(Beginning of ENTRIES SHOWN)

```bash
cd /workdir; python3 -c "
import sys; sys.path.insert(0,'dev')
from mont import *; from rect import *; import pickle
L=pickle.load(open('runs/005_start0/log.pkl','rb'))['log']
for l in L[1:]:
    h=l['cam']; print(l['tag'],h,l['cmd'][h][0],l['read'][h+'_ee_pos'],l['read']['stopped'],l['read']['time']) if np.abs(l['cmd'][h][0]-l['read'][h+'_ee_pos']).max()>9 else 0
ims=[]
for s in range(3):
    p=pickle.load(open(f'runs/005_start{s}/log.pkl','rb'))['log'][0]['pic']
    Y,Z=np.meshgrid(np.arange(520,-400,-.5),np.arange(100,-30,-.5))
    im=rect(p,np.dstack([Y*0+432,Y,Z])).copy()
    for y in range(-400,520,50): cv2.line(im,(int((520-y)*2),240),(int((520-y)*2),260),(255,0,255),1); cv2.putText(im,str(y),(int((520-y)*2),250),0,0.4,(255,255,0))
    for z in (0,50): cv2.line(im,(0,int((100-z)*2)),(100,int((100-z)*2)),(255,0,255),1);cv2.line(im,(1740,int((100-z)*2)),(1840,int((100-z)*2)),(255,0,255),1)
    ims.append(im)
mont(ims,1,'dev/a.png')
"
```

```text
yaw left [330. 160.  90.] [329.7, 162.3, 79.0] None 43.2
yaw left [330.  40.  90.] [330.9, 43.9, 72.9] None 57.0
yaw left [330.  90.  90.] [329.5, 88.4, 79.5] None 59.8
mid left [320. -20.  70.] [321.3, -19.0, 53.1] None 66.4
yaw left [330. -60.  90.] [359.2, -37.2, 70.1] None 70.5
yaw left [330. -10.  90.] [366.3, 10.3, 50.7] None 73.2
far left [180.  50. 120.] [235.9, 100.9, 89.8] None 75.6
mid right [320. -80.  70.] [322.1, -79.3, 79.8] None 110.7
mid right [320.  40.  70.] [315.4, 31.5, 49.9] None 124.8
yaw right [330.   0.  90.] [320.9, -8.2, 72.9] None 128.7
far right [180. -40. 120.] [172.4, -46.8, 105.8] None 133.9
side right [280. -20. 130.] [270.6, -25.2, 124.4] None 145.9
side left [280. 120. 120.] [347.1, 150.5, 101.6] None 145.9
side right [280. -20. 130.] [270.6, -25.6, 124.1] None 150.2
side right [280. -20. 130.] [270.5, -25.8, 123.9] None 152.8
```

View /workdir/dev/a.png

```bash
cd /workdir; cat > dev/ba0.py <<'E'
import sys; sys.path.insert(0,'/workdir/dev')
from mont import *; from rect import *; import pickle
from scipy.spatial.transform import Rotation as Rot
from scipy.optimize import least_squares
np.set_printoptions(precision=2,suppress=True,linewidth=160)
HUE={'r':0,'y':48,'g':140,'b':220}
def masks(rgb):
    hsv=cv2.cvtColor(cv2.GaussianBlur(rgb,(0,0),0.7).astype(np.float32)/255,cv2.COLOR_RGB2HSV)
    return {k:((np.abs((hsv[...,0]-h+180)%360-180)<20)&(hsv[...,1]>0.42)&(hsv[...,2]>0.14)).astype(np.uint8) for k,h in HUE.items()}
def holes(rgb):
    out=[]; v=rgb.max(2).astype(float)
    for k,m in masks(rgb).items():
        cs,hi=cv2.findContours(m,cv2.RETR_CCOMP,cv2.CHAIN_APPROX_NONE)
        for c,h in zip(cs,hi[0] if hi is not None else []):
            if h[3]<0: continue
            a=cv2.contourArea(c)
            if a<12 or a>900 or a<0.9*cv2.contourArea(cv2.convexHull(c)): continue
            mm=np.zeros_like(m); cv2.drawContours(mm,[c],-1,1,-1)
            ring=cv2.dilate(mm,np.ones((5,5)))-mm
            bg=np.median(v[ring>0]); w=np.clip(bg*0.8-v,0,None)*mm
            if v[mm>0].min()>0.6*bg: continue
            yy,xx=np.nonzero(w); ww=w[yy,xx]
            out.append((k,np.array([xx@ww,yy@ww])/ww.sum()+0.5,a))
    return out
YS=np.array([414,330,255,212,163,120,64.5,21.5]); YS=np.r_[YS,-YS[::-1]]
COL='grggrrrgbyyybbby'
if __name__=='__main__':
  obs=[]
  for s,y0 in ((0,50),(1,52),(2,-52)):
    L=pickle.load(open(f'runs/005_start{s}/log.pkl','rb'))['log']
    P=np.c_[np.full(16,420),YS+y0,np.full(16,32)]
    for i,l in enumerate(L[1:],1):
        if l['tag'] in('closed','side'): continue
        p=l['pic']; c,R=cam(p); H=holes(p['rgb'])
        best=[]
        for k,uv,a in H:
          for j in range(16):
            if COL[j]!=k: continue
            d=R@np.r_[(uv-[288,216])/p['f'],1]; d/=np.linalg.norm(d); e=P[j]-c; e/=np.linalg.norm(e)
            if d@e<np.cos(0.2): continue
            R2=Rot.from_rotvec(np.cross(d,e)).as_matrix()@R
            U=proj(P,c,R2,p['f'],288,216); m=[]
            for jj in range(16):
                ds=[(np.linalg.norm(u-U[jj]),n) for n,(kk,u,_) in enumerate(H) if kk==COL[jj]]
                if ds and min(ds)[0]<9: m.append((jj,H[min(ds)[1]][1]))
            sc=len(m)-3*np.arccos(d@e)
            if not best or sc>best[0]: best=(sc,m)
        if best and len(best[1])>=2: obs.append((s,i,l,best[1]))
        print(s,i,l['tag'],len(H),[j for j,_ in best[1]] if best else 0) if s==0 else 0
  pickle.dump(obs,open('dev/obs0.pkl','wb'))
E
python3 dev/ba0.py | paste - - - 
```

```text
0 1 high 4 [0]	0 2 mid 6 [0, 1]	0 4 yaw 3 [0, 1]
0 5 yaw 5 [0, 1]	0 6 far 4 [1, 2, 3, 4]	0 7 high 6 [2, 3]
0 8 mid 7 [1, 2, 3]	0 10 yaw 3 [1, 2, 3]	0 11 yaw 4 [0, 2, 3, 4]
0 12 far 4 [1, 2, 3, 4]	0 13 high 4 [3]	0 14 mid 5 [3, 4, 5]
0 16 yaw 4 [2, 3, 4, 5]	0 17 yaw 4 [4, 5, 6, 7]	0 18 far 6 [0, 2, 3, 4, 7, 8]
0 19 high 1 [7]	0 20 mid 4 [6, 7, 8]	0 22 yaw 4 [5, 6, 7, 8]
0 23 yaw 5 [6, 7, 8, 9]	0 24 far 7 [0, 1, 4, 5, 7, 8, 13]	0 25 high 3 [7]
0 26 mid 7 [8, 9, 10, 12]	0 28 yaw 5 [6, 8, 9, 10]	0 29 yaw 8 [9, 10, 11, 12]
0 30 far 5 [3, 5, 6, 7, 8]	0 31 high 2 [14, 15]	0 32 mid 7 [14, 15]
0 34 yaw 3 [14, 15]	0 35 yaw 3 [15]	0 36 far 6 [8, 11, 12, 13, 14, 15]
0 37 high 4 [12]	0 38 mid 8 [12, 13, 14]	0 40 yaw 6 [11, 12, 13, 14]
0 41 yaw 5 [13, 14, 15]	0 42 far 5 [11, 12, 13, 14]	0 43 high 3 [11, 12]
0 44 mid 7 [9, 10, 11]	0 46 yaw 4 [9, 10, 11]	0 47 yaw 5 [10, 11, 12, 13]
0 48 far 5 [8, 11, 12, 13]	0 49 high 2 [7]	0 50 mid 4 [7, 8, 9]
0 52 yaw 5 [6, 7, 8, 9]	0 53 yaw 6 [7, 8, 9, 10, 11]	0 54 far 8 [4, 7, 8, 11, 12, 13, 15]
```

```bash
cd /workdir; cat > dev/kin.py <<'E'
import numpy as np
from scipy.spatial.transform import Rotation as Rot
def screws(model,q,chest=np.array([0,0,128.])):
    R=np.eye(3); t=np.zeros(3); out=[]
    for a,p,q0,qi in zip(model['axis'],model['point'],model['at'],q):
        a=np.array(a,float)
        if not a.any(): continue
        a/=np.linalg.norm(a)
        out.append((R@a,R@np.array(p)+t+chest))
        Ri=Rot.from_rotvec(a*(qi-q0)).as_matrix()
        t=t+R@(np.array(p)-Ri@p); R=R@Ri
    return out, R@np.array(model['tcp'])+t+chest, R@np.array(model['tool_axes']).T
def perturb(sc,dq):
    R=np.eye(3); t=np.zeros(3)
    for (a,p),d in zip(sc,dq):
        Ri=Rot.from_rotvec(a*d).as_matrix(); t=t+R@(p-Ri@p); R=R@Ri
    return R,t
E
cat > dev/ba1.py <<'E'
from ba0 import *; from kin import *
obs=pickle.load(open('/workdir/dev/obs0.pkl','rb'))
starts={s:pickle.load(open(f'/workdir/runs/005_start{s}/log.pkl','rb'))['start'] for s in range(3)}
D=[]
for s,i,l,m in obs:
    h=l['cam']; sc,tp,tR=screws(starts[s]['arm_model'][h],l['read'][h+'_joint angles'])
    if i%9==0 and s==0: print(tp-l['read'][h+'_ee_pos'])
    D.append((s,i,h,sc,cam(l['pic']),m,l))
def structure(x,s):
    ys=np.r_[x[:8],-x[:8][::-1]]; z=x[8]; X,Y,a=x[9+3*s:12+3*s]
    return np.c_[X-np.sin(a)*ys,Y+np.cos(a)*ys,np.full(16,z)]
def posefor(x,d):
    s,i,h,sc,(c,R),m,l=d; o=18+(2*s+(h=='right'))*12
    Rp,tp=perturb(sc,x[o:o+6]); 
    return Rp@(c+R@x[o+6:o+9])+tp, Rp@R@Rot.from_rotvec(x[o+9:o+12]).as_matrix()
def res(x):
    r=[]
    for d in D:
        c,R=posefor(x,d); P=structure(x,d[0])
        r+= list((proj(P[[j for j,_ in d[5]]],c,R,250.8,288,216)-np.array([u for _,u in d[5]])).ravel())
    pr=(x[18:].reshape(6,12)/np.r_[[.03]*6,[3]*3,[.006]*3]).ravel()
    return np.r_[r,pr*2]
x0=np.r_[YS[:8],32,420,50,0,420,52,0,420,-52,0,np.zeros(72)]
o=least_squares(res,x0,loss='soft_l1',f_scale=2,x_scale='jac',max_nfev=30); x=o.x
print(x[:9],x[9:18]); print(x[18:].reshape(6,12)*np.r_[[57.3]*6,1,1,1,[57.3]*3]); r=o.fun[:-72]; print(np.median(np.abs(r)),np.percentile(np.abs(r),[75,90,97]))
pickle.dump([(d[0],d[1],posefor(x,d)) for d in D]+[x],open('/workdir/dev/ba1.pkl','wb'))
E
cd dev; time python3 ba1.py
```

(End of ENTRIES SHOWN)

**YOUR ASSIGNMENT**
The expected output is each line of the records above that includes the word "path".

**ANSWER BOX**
import sys; sys.path.insert(0,'dev')
import sys; sys.path.insert(0,'/workdir/dev')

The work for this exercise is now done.